Один из них — это парадокс романтизма как такового. Каждому известно, что романтический поэт заявляет себя личностью, и личностью чуть ли не самодостаточной, с такой эмфазой, с какой никто и никогда этого еще не делал; но именно романтический поэт, столь резко чувствующий «свое», исключительность «своего», открывает и делает особой поэтической темой «чужое» как таковое — «местный колорит» определенной эпохи или определенного народа, специфическую своеобычность чужого голоса, будь то безличная интонация фольклорного предания или индивидуальный голос другого поэта, отделенного хронологическими и языковыми барьерами.
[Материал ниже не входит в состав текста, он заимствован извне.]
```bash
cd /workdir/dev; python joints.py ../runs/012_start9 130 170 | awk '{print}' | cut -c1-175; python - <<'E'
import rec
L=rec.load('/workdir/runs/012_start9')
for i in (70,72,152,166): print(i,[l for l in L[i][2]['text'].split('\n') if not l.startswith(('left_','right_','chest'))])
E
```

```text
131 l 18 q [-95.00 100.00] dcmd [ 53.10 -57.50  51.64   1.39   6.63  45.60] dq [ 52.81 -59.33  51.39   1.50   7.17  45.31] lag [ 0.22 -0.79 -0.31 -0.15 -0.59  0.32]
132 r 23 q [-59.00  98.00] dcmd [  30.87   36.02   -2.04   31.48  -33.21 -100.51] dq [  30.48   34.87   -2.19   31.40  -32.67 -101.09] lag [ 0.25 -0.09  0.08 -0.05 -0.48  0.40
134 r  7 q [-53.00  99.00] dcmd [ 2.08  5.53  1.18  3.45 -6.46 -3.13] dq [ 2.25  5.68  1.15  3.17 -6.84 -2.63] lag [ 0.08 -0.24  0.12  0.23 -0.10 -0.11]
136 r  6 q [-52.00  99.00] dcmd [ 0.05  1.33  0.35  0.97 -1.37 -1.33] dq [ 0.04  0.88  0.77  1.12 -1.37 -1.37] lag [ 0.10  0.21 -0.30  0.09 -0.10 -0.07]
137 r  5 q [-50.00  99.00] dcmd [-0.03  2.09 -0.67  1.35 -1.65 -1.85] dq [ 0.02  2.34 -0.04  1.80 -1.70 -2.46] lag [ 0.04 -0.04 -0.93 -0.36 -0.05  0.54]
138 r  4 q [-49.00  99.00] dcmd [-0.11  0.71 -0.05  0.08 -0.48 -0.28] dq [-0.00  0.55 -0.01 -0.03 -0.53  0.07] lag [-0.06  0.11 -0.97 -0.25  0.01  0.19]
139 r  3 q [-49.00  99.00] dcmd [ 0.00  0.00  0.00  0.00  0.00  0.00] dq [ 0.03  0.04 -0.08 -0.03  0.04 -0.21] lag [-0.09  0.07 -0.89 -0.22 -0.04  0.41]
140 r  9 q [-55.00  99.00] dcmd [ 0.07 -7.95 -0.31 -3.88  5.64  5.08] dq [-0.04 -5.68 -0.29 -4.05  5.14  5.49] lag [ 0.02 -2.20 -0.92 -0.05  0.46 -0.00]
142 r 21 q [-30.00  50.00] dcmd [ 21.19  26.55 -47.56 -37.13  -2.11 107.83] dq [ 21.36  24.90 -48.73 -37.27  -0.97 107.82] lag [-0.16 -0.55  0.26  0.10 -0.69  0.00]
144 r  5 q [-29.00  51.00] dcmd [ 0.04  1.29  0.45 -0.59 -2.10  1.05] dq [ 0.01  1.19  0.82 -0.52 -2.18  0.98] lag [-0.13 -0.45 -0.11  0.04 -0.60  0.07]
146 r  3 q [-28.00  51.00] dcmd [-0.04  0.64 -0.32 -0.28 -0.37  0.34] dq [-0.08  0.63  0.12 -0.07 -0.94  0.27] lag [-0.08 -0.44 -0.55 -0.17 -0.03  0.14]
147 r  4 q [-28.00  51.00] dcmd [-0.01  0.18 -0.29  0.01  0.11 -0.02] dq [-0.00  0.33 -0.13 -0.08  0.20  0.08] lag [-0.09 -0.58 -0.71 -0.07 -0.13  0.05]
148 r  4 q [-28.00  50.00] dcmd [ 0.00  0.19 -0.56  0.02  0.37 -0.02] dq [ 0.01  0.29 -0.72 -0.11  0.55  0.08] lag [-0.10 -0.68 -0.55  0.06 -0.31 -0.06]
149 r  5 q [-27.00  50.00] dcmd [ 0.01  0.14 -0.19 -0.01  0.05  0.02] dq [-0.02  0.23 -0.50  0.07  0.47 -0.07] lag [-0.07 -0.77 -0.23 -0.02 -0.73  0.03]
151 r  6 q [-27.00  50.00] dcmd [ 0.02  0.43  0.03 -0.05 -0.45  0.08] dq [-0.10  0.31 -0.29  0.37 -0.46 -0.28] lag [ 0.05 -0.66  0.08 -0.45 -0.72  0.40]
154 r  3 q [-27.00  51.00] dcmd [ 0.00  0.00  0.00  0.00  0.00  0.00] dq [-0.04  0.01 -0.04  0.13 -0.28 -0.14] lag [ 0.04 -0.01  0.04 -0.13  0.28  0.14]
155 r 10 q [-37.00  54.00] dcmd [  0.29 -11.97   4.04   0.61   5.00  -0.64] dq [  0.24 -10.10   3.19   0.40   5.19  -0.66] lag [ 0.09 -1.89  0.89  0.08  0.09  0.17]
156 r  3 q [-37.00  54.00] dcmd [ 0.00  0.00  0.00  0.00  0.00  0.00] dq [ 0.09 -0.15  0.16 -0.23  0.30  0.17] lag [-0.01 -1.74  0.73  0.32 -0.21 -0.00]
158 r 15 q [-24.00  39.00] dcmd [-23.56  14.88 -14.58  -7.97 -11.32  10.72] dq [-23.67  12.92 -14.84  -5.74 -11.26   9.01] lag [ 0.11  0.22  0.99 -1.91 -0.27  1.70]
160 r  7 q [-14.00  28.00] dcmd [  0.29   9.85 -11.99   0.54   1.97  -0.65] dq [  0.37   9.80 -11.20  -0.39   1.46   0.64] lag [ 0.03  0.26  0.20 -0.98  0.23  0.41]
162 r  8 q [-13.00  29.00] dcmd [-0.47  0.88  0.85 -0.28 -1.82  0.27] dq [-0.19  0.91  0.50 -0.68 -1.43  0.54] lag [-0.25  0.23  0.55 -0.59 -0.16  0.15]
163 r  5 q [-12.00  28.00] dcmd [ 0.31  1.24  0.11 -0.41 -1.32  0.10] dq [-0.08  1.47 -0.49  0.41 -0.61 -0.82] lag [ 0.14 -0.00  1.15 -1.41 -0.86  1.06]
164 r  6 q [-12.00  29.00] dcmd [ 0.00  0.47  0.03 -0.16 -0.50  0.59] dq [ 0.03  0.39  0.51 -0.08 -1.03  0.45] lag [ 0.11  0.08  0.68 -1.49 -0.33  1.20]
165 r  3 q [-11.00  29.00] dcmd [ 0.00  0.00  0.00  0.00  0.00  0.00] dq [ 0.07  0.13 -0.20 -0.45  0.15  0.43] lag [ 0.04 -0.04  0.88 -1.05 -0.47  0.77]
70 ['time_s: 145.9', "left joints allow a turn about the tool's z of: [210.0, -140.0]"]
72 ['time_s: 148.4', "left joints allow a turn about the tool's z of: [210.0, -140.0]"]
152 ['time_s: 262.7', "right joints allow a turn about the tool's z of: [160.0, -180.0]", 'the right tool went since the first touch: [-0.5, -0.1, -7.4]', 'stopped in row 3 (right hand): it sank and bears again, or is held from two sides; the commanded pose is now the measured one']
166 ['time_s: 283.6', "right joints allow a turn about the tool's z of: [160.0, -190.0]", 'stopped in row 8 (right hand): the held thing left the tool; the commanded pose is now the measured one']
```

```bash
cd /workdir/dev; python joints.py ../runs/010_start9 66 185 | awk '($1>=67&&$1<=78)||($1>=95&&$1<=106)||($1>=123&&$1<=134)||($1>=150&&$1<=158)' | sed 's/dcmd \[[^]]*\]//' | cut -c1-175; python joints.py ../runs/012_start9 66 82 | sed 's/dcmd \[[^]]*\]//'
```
Например, такой немецкий романтик, как Клеменс Брентано, поэт личный до надрыва, до идиосинкразии, до юродства, не только собирал вместе с Арнимом подлинные народные песни, составившие знаменитый сборник «Волшебный рог мальчика», но необычайно широко вводил в собственное творчество, т. е. в свою литературную исповедь, «чужое» — отголоски тех же песен или переводы иноязычных текстов, подчас остро специфических, например причудливых итальянских сказок, причем «чужое» и «свое» соединяются в самых неожиданных и непредсказуемых пропорциях[142].
Казалось бы, романтизм берет человека как нагую душу, нагую субъективность, воинственно противопоставленную конвенциональным бытовым формам[143]; однако он же пробуждает новый, небывалый интерес к чужому быту, к характерности конвенционального, увиденного извне — причем именно взгляд извне делает возможным имагинативное слияние через барьер различия. По отношению к субъективности романтика «чужое» — все, в том числе и быт своего же народа, нет ничего, что бы не было «чужим»; однако на то оно и «чужое», чтобы в него вживаться. Для усилия вживания впервые расчищено место. И поэтому романтизм — великая, может быть величайшая, эпоха в истории художественного перевода: достаточно вспомнить работу Августа Шлегеля над театром Шекспира и Кальдерона и работу Шлейермахера над диалогами Платона.